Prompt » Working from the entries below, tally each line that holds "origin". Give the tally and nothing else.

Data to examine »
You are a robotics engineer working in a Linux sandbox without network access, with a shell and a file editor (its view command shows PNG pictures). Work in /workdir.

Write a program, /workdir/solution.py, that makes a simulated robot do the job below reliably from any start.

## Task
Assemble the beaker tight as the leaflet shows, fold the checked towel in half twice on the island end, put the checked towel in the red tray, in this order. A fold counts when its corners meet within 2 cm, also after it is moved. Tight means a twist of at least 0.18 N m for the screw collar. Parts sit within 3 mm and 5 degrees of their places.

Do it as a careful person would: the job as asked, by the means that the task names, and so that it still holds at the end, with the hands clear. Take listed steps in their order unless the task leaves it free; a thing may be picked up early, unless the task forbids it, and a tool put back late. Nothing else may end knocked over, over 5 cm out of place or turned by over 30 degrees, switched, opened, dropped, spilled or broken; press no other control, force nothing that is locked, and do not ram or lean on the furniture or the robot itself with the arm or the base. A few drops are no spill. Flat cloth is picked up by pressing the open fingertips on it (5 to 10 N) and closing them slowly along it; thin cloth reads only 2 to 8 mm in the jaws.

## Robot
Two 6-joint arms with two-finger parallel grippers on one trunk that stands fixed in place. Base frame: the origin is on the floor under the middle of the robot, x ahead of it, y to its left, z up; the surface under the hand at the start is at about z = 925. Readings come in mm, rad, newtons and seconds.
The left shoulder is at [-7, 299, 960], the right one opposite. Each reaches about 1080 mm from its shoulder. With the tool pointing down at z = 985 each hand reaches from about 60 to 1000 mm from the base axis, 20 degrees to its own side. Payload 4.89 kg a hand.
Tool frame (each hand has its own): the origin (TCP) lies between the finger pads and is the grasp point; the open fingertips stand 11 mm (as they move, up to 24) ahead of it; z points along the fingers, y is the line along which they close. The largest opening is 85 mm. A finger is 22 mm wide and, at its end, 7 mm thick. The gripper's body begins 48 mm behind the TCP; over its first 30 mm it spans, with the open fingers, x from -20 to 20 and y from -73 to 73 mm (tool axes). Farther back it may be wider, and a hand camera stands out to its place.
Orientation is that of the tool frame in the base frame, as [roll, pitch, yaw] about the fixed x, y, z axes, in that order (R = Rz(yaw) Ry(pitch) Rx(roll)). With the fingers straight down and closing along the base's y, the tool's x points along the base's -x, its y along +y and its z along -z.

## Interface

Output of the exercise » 2